Ero un suo fan, ma non era il mio preferito. Mi sono sempre piaciuti di più Contador, Valverde oppure Pantani, anche se lui è stato prima della mia generazione. Erano più spettacolari, mi piaceva il loro modo di correre, era emozionante da guardare.

Quali sono stati i tuoi primi ricordi guardando il Tour de France? 

Sicuramente gli anni di Armstrong, ma il ricordo più vivo è di quanto vinse Cadel Evans. All’epoca ero un ciclista di mountain bike e anche lui lo era stato. Per questo tifavo Cadel.

Tutto questo accadeva a Durango?

Sì, con la mia famiglia intorno. Guardavamo il Tour a colazione prima di uscire.

Con sua moglie ai piedi del palco del Giro in Via dei Fori Imperiali. Il ciclismo esalta i posti belli (foto Bram Berkien)
Con sua moglie ai piedi del palco del Giro in Via dei Fori Imperiali. Il ciclismo esalta i posti belli (foto Bram Berkien)
Il fatto che tu sia così forte in salita dipende dal fatto che arrivi da Durango?
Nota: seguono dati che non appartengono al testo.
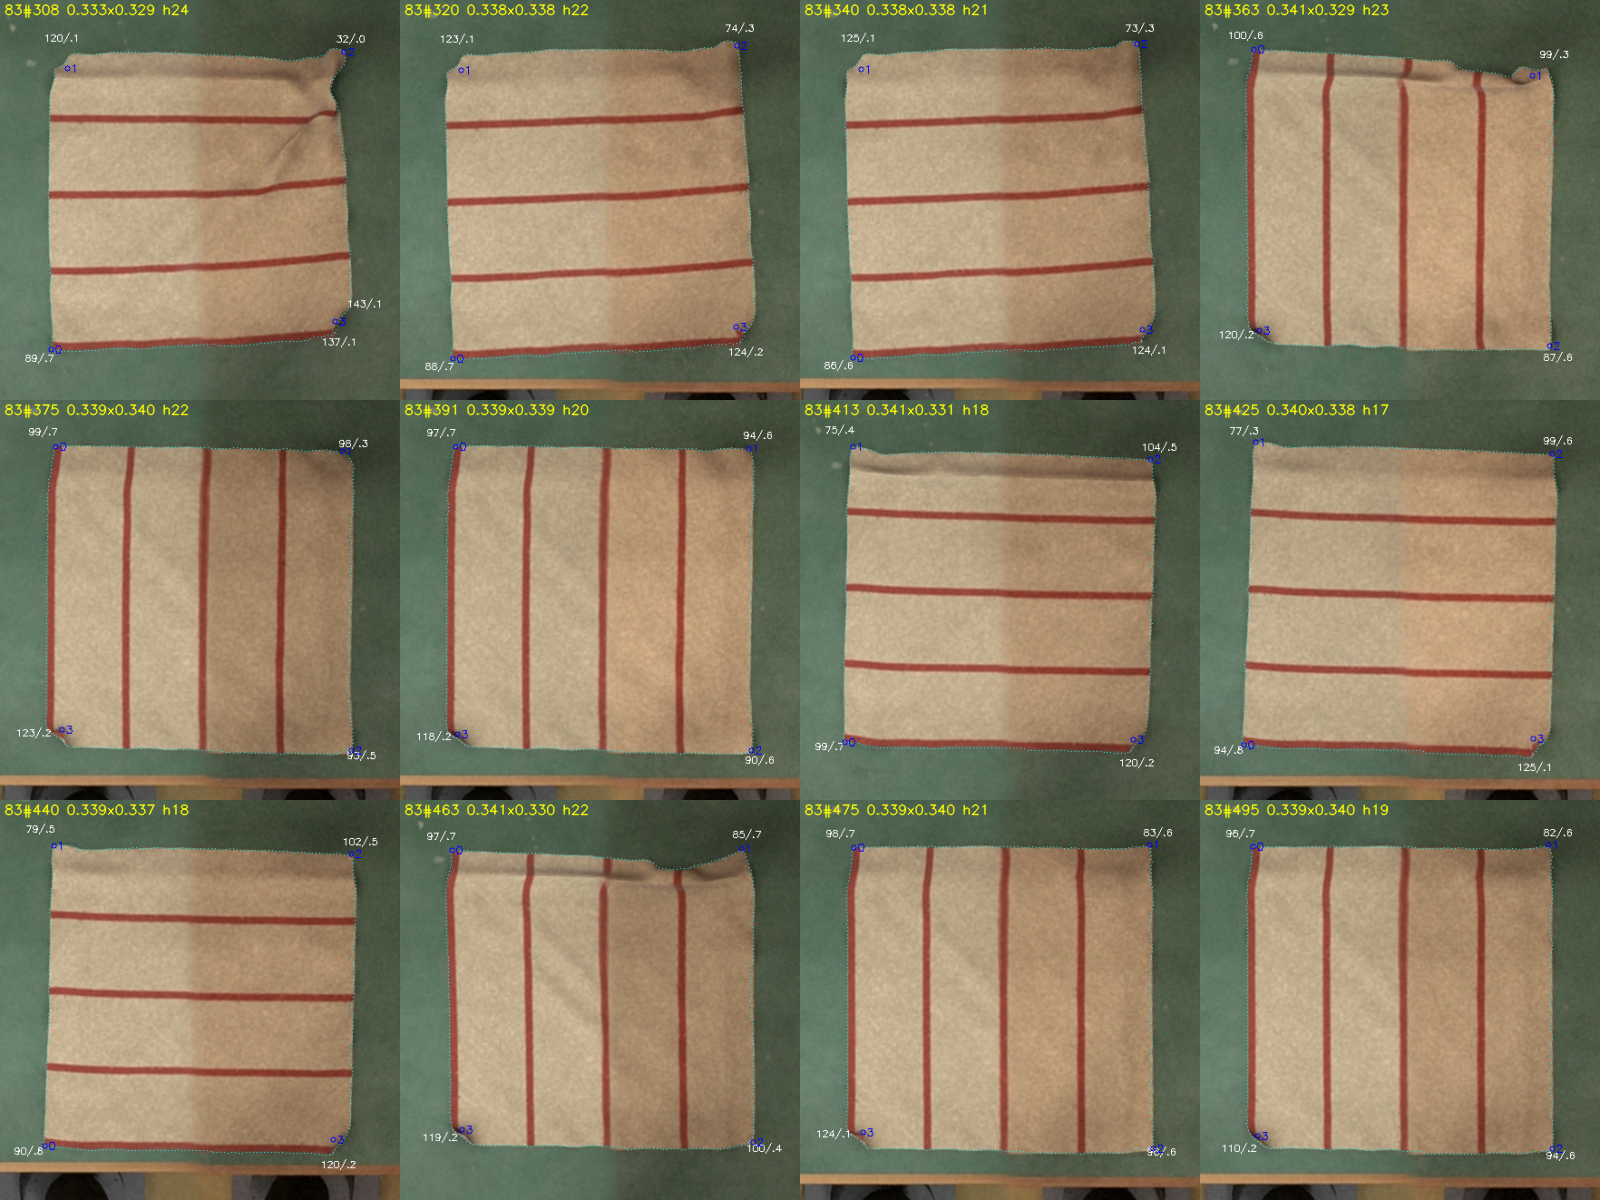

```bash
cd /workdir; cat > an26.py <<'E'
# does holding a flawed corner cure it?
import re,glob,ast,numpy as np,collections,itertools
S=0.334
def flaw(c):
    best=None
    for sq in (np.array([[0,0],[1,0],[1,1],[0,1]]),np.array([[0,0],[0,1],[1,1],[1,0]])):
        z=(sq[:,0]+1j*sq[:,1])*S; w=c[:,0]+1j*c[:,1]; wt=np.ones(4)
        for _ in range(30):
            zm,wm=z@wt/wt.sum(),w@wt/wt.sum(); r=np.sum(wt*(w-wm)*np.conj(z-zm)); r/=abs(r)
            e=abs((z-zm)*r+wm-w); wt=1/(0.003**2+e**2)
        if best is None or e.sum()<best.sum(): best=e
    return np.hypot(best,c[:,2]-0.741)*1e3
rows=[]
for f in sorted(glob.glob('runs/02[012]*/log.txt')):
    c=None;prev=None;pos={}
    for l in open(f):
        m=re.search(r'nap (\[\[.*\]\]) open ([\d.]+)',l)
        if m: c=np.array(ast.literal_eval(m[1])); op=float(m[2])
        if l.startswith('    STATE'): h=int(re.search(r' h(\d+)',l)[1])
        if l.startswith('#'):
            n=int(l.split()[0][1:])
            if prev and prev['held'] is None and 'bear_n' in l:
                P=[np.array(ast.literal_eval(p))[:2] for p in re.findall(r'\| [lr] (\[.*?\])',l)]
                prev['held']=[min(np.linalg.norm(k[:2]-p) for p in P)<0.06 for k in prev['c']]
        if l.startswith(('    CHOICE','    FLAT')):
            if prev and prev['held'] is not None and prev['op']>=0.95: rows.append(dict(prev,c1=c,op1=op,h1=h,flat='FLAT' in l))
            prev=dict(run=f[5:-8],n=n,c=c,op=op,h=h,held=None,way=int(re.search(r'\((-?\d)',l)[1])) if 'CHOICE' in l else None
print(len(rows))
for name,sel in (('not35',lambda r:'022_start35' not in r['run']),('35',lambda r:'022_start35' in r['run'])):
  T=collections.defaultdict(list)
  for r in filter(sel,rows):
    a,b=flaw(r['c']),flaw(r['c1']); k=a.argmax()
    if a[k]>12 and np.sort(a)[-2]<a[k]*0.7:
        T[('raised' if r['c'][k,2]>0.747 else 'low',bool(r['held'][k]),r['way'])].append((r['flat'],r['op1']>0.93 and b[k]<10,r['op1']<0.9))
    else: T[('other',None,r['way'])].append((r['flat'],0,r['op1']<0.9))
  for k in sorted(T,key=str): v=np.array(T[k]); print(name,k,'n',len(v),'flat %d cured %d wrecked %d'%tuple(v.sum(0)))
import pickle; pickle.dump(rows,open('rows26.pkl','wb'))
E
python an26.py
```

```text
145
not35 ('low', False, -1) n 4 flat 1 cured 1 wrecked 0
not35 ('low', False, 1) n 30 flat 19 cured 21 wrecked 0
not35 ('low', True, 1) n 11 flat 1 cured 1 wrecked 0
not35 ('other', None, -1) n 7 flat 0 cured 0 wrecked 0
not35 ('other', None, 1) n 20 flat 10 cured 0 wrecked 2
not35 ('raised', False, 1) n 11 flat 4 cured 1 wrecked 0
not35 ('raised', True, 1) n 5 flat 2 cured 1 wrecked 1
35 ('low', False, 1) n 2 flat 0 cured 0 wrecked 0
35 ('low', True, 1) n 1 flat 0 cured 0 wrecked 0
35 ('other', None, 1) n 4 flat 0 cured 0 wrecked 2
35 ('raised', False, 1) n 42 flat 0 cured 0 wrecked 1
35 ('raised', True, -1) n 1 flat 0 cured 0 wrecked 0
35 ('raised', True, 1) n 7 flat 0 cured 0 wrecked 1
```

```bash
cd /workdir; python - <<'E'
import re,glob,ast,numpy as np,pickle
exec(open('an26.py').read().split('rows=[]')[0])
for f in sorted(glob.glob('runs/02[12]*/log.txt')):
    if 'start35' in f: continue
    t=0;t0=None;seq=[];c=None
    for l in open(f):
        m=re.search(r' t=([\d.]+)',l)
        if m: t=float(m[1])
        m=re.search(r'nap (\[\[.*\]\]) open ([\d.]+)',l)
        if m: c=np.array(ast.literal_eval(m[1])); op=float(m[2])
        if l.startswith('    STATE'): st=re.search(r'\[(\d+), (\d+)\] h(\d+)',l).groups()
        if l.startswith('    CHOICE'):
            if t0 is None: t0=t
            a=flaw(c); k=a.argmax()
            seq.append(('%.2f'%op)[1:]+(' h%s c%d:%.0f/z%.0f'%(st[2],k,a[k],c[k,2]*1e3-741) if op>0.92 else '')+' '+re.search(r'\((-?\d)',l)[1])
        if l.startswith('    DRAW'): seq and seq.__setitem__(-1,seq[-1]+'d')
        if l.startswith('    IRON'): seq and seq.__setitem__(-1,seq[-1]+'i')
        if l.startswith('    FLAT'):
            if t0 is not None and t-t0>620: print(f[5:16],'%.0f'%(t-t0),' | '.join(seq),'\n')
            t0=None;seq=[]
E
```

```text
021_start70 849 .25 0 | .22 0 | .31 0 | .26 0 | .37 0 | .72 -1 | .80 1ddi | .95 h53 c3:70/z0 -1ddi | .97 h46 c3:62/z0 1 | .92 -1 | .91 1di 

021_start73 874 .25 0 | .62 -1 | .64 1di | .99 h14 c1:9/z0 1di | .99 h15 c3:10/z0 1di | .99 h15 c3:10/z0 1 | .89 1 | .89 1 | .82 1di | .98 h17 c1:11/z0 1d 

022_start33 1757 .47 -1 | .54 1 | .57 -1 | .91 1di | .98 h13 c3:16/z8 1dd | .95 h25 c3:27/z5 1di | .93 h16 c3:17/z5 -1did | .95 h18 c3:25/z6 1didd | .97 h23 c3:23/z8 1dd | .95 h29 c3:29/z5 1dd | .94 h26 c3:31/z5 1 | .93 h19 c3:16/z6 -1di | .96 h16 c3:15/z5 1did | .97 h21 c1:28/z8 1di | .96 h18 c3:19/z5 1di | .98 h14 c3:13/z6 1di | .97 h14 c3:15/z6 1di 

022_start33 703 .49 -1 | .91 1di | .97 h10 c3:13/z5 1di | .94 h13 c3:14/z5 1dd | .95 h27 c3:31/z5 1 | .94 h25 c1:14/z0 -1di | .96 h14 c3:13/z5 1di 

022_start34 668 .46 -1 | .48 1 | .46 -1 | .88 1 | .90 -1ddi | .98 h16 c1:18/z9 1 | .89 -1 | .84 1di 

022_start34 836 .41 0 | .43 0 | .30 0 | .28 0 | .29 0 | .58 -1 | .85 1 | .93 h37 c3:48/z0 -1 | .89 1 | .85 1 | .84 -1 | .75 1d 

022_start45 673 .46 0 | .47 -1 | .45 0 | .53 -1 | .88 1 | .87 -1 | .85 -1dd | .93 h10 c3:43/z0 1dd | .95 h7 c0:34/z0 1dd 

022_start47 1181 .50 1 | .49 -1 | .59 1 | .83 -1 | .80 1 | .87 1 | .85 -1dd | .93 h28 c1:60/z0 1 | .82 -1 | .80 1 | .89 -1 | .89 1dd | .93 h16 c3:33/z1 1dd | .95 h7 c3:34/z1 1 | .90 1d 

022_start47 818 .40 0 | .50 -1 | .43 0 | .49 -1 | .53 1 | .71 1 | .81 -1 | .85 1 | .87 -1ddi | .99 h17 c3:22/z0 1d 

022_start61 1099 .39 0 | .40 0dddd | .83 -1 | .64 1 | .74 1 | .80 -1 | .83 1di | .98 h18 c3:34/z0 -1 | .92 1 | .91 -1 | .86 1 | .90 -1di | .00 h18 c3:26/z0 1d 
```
Certo. Lì intorno ci sono un sacco di montagne davvero alte e soprattutto con la mountain bike si riesce ad arrivare proprio in cima. In Colorado non ci sono molte strade pianeggianti. A Durango invece è come se metà fosse davvero piatta e metà fosse veramente alta montagna. Quindi c’è un po’ di tutto.

Hai un messaggio per i fan americani?

Grazie per il supporto. Anche i miei genitori sono dall’altra parte dell’Oceano a guardare, ma posso sentire la loro energia. Ho anche letto tutti i messaggi di supporto che le persone inviano dagli Stati Uniti e penso che sia davvero bello rendermene conto.

Che tipo di messaggi?

Un signore mi ha scritto che non guardava il Tour da dieci anni, ma ora con tanti corridori americani che si fanno vedere, era davvero eccitato. Cosa dire? Sono orgoglioso di farne parte.

L’annuncio della partecipazione alla Vuelta è stato fatto sul podio finale del Tour, a margine delle feste, delle sfilate e delle passerelle. E Kuss, ancora incerottato, ha sfoggiato il suo sorriso gentile ed ha annuito. «Due settimane per riprendermi – ha detto – e poi sarò prontissimo».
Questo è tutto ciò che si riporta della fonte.